Hague tribunal prosecutors seem particularly astonished by the trial chamber’s decision.
“We are extremely concerned - and this is based on statements from witnesses - that [people] will now be intimidated by the release of these men and will refuse to testify,” Florence Hartmann, spokesperson for chief prosecutor Carla Del Ponte, told IWPR.
During the provisional release hearings, the prosecution argued that Simatovic in particular has former subordinates who still work within state security.
Both he and Stanisic have signed statements in which they promise not to contact witnesses.
But Natasa Kandic, director of the Belgrade-based Humanitarian Law Centre, does not believe the statements will be worth much.

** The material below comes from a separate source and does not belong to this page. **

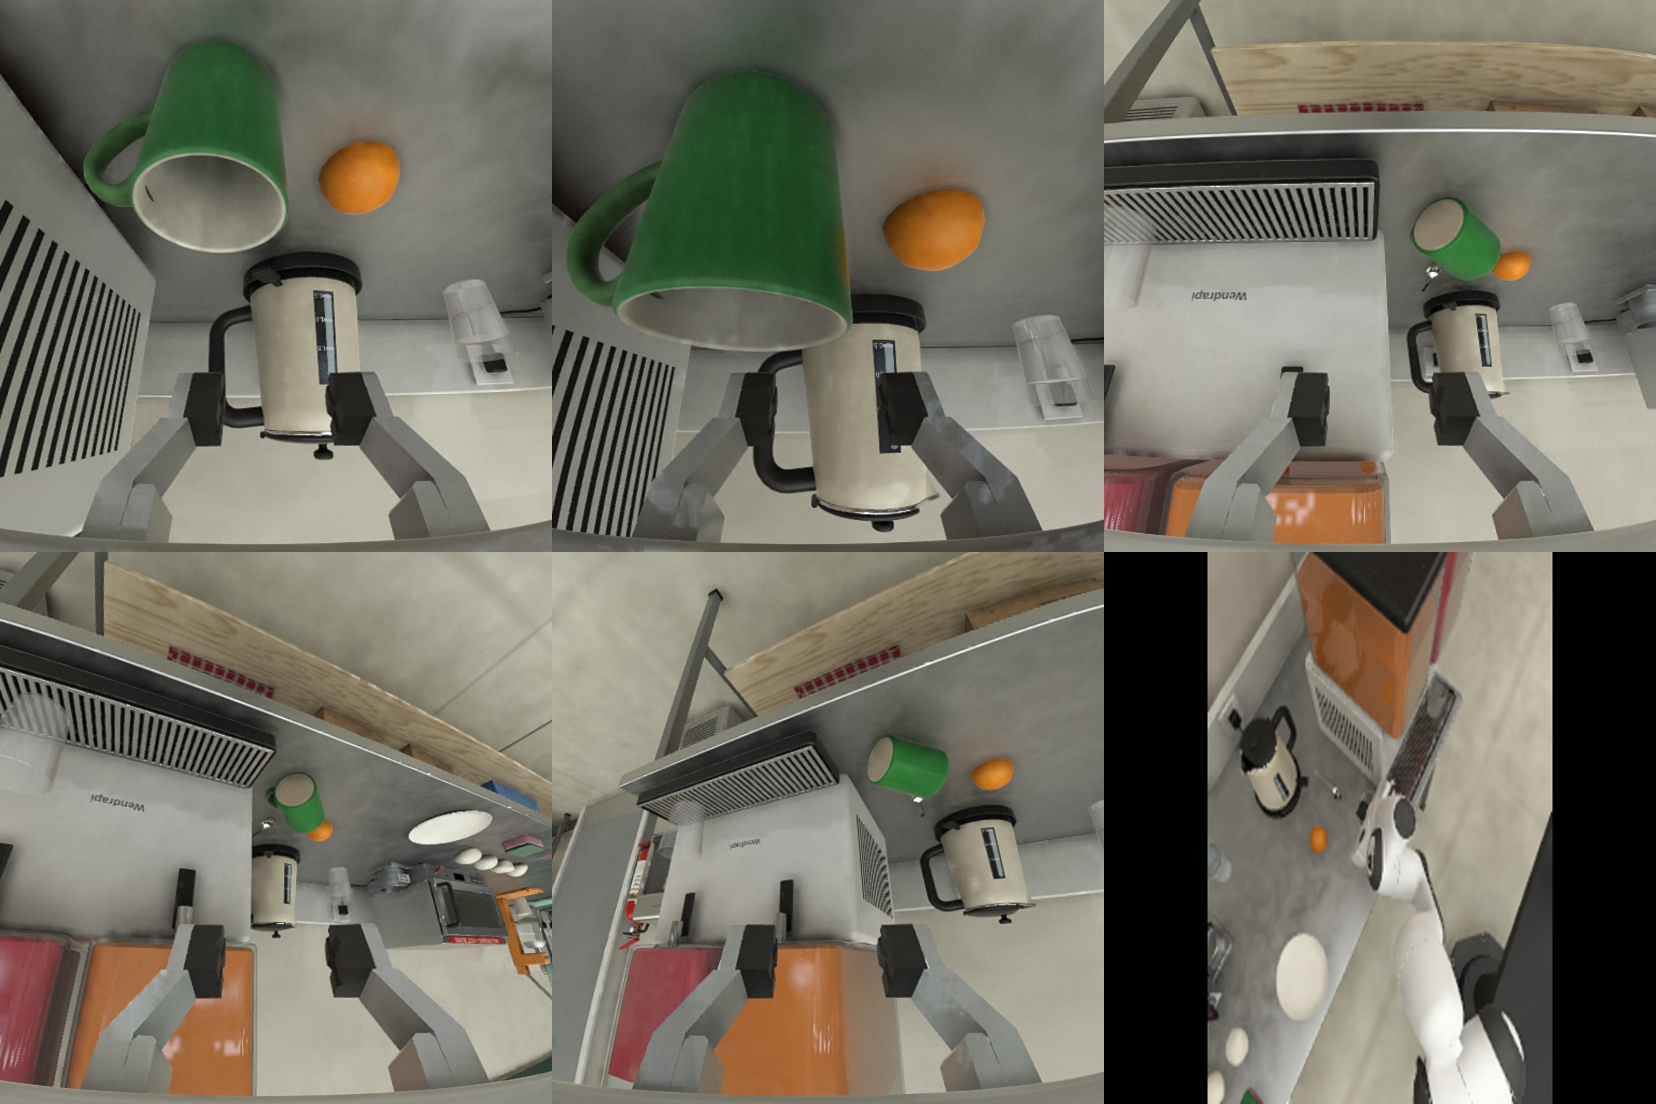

She, too, seems worried about the consequences of their release.
“I don’t understand the [trial] chamber’s decision that Stanisic and Simatovic are not a threat,” she told IWPR. “They are very important people who will support Milosevic’s defence and they will have an impact on other cases.”
On top of that, she says, “their release will have huge impact on the domestic scene”.
Members of Simatovic’s Red Berets are accused of being involved in the assassination of Serbian prime minister Zoran Djindjic.
Simatovic also has a track record of phoning witnesses and influencing their testimony. Serb paramilitary leader Dragan Vasiljevic, nicknamed Captain Dragan, who was in charge of paramilitary units fighting in first months of the war in Croatia, is believed to have tried to change his testimony under Simatovic’s influence.
Vasiljevic, who testified in Milosevic trial last year, spoke of “close working relationships with Serbian state security officers” in Croatia and about how all Serbs fighting in there “had to be under control of the Serbian state security”.
Two days later - and a day after talking on the phone with Simatovic – he tried to change his testimony in a way that would exculpate Belgrade-run security services from involvement in Croatian war.
“We should have good grounds for an appeal as we can demonstratively prove that Simatovic has influenced witnesses in the past,” said Hartmann.
However, speaking privately, some sources at the tribunal say that they do not believe such an appeal will succeed.
With such high-profile people being let back into the country that is alleged to house the majority of tribunal’s 22 fugitives - the latest of which, Goran Hadzic, managed to escape just hours after the tribunal let the government know of the sealed indictment against him - “there had better be some kind of deal”, says the former tribunal official.
“Otherwise the chamber’s decision defies rational explanation,” he added.
Some Belgrade analysts point to the enormous effort made by Vojislav Kostunica’s government earlier this year to secure the provisional release of Stanisic and Simatovic.
Grubacic referred to Serb justice minister Zoran Stojkovic’s unprecedented May 10 trip to The Hague, where he met tribunal president Theodore Meron, and spoke on behalf of Stanisic and Simatovic.
“One of the main complaints made by the tribunal during the visit was how could the Serbian government guarantee that Stanisic and Simatovic would return to face trial while they were failing to arrest Mladic and the three other generals on Serbian territory,” Grubacic said.
“So my question is, what has actually changed in the meantime?”
However, the ICG’s James Lyon cast doubts on the nature and seriousness of the possible cooperation.
“From the tone of public remarks by both international and Serbian officials, it appears as if the Serbian government is cooperating wholeheartedly with international partners in an effort to apprehend Mladic, and that the international partners may truly believe this,” he told IWPR.
“But we would caution that, on numerous occasions, various Serbian governments have convinced the international community that they were doing everything in their powers to arrest Mladic, whereas in fact they were doing quite the opposite.
“They did succeed in pulling the wool over the international community’s eyes then - what is there to make us believe that this time is any different?”
Hugh Griffiths is IWPR’s investigations coordinator in Belgrade.